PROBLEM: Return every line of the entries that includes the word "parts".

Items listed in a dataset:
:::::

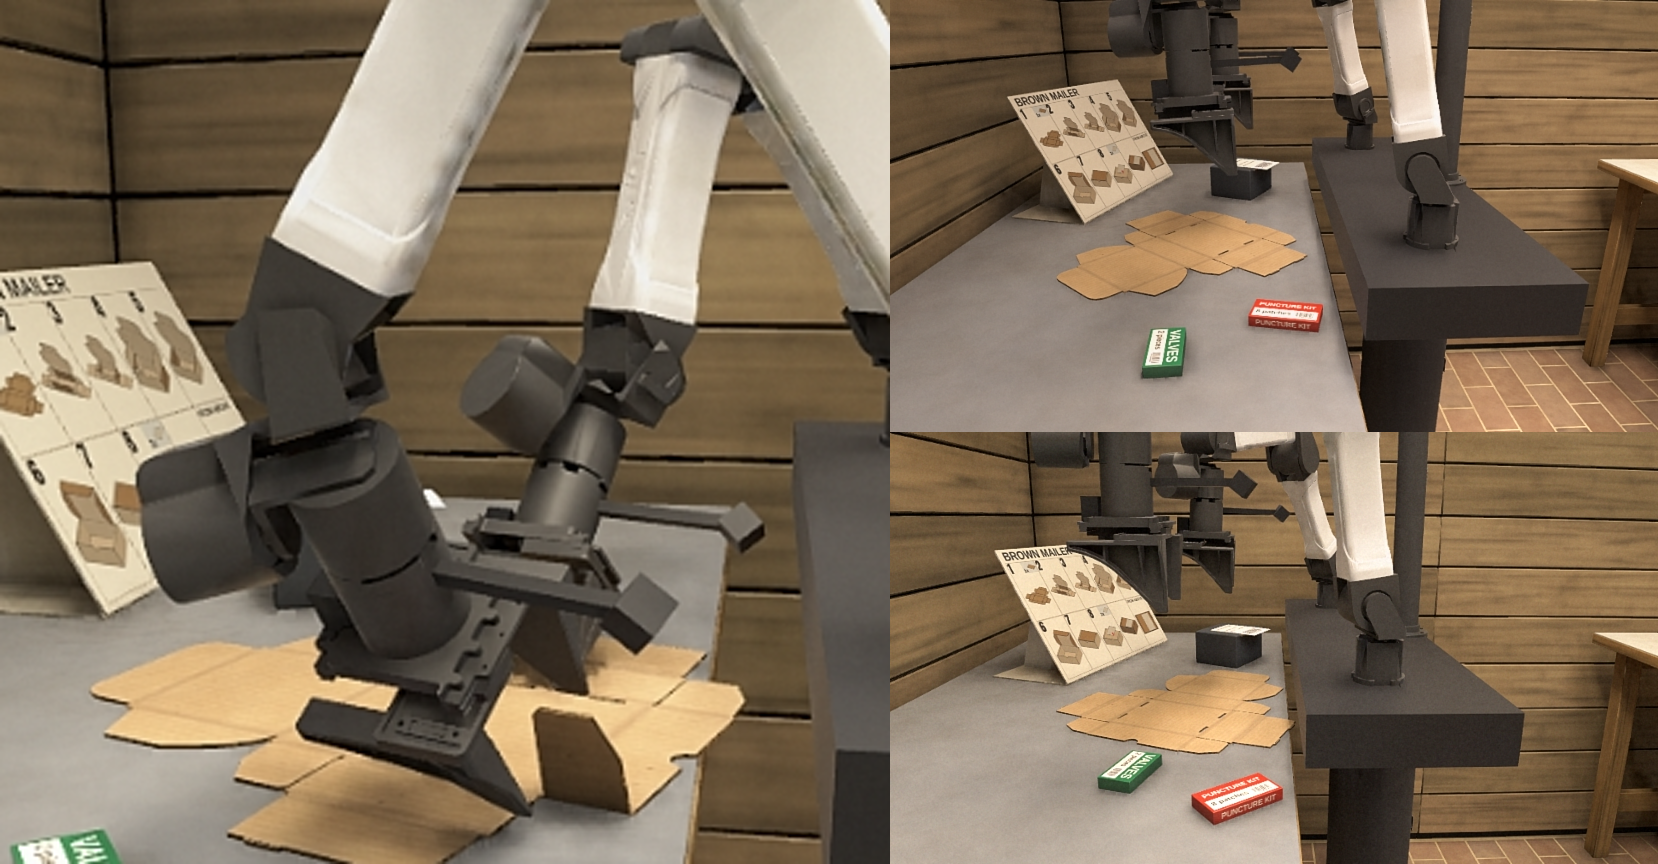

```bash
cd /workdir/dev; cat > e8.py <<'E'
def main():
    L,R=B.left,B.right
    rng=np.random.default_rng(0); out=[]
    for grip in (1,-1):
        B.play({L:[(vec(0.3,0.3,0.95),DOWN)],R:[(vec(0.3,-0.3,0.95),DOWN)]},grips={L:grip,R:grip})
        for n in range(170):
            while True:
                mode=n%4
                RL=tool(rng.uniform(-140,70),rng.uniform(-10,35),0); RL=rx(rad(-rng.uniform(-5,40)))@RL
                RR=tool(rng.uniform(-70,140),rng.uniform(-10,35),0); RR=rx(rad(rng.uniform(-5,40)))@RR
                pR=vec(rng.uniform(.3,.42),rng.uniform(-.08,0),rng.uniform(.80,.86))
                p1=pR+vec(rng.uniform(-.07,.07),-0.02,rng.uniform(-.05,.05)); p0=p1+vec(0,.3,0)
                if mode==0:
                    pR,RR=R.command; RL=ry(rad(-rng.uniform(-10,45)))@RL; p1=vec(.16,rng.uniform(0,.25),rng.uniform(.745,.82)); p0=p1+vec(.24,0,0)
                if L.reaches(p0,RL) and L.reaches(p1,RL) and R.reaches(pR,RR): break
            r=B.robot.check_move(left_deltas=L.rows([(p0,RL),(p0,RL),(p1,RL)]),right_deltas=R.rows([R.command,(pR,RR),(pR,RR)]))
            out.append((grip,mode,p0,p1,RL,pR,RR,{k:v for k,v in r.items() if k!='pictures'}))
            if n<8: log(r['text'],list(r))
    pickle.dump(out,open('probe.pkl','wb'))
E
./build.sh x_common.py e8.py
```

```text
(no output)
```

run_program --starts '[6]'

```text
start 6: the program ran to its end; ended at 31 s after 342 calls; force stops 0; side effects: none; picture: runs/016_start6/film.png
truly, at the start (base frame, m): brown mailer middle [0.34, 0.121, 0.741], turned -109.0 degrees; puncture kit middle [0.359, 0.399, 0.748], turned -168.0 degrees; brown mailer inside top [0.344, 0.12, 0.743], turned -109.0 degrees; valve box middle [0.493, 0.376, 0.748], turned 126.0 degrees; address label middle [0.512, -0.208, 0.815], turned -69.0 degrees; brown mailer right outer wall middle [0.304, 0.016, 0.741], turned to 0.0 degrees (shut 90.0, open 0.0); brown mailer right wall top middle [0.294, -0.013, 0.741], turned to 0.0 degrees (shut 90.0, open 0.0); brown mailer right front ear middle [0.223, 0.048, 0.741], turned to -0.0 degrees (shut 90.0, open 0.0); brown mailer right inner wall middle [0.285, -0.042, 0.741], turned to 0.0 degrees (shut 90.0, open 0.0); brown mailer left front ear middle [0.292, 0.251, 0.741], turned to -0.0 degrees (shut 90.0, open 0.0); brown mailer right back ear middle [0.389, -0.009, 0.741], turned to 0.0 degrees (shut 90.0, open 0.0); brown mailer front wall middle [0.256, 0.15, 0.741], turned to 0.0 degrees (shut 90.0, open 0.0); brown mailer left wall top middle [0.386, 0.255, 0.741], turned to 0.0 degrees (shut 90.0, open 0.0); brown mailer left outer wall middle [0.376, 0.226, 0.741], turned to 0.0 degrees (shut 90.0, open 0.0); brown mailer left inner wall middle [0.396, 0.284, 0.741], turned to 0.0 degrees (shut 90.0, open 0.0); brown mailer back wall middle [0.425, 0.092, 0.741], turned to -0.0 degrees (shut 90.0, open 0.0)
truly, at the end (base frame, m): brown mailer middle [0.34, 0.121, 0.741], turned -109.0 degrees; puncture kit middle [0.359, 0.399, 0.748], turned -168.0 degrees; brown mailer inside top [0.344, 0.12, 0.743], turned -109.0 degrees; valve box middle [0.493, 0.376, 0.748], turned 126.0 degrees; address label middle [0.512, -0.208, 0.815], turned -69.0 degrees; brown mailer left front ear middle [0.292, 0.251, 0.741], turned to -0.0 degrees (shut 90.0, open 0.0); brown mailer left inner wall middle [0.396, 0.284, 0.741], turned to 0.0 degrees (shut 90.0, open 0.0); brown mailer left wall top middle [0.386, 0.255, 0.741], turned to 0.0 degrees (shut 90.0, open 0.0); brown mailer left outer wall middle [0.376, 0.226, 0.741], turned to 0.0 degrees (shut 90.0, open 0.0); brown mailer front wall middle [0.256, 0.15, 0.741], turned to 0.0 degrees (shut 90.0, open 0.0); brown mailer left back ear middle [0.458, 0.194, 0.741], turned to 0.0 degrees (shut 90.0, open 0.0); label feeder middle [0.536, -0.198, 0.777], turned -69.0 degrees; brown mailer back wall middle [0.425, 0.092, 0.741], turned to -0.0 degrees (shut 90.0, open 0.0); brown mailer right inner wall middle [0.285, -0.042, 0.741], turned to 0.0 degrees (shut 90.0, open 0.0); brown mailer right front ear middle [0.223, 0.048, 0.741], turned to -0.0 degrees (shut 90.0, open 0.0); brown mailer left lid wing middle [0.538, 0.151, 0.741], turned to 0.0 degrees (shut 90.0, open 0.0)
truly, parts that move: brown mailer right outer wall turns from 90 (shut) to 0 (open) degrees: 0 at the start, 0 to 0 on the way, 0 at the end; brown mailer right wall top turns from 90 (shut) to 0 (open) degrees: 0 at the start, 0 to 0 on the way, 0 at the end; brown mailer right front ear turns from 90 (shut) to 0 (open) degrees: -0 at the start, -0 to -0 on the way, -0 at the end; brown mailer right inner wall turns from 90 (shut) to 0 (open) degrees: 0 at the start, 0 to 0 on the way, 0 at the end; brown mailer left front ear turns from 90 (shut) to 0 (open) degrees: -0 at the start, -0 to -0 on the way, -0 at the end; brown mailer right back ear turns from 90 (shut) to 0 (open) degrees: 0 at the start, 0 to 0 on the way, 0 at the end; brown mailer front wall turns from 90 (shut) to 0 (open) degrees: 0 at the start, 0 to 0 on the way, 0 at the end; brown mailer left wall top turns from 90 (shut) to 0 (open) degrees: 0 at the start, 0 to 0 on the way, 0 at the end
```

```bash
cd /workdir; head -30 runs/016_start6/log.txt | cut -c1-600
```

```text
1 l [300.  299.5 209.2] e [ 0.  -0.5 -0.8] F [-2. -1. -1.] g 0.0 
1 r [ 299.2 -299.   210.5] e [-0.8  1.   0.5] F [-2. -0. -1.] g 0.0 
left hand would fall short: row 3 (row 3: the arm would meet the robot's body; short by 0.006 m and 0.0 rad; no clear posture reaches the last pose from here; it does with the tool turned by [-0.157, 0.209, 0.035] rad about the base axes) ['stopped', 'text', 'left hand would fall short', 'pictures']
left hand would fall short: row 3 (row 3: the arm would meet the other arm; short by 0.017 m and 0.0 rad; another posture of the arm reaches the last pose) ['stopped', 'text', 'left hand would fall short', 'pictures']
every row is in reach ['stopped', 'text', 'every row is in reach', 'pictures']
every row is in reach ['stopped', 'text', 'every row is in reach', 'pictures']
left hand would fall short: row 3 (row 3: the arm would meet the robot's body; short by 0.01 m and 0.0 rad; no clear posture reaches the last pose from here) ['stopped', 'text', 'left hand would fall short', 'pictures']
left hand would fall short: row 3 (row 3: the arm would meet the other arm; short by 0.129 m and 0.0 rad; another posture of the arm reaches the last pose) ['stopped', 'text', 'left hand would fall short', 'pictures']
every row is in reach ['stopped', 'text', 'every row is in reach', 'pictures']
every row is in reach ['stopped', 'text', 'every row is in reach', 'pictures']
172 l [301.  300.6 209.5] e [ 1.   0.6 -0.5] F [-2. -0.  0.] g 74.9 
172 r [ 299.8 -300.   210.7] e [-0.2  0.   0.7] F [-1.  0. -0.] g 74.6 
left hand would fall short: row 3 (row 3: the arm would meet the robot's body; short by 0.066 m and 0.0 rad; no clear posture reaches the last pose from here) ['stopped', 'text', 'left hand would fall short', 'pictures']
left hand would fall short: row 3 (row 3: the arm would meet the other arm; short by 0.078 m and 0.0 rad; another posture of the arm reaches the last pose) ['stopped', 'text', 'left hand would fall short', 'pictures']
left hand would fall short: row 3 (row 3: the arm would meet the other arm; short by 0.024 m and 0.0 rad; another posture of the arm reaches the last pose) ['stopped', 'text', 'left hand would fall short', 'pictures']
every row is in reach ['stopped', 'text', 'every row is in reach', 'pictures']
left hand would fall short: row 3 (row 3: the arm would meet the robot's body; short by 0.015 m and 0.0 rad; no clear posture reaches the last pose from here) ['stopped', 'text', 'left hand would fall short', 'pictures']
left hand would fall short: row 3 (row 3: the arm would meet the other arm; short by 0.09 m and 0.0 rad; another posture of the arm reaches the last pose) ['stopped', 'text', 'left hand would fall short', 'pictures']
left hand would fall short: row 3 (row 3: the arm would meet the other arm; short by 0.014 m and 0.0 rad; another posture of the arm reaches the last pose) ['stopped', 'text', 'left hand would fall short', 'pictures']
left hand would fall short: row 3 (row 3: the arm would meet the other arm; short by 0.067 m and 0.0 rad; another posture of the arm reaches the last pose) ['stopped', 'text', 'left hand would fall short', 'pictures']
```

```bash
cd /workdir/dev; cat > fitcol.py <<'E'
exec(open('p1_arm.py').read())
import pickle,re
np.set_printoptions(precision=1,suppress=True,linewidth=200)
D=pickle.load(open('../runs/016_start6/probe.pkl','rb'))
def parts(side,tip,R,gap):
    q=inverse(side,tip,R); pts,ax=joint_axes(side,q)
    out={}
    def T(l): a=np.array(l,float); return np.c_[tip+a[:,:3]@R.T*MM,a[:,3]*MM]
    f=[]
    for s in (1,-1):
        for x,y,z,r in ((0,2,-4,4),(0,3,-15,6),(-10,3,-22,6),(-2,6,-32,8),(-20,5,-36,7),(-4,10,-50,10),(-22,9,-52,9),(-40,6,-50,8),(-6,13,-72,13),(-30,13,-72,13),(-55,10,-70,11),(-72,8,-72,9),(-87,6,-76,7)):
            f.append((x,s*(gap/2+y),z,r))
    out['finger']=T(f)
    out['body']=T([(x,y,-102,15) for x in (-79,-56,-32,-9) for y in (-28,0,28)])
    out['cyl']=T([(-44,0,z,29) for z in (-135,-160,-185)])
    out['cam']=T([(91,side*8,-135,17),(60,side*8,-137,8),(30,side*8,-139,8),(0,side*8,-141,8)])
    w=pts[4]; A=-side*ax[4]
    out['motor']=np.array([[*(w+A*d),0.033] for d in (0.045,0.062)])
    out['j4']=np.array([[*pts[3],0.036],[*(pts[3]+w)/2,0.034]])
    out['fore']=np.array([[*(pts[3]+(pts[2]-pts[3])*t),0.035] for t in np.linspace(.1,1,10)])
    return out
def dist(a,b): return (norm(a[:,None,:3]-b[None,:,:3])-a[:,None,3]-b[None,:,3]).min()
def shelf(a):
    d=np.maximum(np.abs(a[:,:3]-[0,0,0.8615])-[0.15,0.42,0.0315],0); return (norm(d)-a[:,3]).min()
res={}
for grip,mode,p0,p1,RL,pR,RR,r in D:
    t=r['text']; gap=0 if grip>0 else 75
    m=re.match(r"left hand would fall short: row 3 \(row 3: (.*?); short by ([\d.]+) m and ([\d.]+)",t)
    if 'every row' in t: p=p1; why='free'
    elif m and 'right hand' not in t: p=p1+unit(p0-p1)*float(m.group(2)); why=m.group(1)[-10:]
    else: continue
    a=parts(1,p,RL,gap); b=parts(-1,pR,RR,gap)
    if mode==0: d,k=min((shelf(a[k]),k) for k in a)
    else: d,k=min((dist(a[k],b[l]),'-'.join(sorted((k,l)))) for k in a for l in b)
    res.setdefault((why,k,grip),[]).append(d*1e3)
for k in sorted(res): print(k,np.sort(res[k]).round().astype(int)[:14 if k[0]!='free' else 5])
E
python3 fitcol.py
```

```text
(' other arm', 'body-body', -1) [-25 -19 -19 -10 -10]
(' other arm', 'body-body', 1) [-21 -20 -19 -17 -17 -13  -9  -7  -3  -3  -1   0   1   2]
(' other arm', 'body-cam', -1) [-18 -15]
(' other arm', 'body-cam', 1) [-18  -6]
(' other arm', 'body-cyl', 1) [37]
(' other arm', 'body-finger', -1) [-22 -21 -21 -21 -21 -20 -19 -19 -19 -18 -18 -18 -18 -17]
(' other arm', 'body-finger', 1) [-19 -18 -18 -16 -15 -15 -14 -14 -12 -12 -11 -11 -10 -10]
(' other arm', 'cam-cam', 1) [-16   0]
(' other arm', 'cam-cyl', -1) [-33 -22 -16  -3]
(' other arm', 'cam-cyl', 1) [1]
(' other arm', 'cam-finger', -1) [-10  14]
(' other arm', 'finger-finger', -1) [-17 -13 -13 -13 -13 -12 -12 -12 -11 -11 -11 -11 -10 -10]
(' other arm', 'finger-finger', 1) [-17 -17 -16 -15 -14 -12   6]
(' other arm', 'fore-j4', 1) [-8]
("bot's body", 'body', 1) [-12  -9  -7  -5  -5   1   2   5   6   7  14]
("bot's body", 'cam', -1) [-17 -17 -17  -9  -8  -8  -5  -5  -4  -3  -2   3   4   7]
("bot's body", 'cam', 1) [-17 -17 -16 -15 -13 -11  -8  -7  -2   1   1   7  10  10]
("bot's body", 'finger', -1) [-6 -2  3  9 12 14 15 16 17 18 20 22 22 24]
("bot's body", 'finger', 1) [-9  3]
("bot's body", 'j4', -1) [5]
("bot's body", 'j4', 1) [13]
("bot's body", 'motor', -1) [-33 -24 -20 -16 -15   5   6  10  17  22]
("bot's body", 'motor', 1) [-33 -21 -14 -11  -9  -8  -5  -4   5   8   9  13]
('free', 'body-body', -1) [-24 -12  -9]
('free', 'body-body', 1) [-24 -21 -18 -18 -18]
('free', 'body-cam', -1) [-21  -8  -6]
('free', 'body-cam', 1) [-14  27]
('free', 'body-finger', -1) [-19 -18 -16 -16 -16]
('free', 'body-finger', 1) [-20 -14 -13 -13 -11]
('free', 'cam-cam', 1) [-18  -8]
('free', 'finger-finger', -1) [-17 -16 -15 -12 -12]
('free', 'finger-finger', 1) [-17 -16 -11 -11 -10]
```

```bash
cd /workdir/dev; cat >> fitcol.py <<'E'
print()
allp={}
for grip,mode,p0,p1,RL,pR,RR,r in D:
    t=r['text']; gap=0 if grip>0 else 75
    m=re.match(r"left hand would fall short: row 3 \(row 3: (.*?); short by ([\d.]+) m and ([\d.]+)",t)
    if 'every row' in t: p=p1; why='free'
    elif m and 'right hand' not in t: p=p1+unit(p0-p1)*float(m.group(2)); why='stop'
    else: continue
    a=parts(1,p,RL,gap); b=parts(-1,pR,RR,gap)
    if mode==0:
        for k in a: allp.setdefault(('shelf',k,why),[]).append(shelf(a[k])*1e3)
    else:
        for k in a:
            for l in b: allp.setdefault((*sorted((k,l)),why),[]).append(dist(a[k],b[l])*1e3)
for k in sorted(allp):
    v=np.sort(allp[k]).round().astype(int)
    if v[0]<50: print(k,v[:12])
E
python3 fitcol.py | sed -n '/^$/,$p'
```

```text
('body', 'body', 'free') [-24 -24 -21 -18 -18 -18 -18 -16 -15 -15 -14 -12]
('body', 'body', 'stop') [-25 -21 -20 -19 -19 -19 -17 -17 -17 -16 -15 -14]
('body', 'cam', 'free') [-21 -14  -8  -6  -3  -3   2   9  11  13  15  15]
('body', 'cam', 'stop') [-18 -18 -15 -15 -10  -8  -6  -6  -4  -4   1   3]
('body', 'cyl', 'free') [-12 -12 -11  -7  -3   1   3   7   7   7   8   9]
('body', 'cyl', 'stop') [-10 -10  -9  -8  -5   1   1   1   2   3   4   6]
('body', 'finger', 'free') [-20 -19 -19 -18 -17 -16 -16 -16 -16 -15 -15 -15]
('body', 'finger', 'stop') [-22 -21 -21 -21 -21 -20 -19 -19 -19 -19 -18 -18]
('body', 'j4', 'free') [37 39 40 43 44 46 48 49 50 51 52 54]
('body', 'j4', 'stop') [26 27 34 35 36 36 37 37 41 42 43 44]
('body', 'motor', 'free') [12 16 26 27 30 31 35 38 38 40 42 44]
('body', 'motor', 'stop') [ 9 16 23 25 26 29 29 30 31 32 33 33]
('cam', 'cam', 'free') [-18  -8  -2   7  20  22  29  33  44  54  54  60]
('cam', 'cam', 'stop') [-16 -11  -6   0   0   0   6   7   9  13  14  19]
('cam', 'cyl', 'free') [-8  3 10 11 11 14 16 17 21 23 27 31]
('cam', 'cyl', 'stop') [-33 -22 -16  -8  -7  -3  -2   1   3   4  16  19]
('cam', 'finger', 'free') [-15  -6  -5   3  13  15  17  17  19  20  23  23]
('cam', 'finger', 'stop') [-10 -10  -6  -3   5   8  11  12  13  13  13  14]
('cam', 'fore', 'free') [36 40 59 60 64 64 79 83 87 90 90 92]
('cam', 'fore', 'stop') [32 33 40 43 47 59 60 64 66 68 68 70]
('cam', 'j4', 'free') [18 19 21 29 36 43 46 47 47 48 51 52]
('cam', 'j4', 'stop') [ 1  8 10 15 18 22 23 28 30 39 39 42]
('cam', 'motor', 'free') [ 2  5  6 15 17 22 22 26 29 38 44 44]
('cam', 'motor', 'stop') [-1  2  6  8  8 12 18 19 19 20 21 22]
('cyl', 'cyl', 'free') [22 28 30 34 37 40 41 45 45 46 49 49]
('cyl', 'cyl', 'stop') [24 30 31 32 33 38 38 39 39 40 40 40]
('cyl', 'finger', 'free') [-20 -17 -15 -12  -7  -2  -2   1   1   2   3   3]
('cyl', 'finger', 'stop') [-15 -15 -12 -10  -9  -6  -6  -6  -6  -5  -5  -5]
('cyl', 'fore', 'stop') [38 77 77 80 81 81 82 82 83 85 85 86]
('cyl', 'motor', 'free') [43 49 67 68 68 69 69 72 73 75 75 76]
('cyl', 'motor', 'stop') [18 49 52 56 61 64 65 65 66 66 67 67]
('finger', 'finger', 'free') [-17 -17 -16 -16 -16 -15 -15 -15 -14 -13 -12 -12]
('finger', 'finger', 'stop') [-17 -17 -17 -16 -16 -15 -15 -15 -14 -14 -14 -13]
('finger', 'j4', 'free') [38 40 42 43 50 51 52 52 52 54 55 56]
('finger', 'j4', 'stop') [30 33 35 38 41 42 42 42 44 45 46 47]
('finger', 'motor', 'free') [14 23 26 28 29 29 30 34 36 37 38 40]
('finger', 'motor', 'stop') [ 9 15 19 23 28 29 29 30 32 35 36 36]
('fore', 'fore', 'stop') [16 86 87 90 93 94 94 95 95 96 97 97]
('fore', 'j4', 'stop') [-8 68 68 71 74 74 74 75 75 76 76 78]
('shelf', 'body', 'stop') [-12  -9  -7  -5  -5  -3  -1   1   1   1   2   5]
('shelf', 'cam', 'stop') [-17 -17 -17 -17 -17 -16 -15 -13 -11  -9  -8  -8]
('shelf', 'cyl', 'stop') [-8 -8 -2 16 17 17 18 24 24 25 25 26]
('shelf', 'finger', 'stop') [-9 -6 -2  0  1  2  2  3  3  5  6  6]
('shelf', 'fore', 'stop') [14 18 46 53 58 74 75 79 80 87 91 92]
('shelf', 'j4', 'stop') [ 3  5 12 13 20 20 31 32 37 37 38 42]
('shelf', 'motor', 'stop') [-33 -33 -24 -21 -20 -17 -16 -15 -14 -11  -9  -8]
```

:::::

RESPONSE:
truly, parts that move: brown mailer right outer wall turns from 90 (shut) to 0 (open) degrees: 0 at the start, 0 to 0 on the way, 0 at the end; brown mailer right wall top turns from 90 (shut) to 0 (open) degrees: 0 at the start, 0 to 0 on the way, 0 at the end; brown mailer right front ear turns from 90 (shut) to 0 (open) degrees: -0 at the start, -0 to -0 on the way, -0 at the end; brown mailer right inner wall turns from 90 (shut) to 0 (open) degrees: 0 at the start, 0 to 0 on the way, 0 at the end; brown mailer left front ear turns from 90 (shut) to 0 (open) degrees: -0 at the start, -0 to -0 on the way, -0 at the end; brown mailer right back ear turns from 90 (shut) to 0 (open) degrees: 0 at the start, 0 to 0 on the way, 0 at the end; brown mailer front wall turns from 90 (shut) to 0 (open) degrees: 0 at the start, 0 to 0 on the way, 0 at the end; brown mailer left wall top turns from 90 (shut) to 0 (open) degrees: 0 at the start, 0 to 0 on the way, 0 at the end
def parts(side,tip,R,gap):
    a=parts(1,p,RL,gap); b=parts(-1,pR,RR,gap)
    a=parts(1,p,RL,gap); b=parts(-1,pR,RR,gap)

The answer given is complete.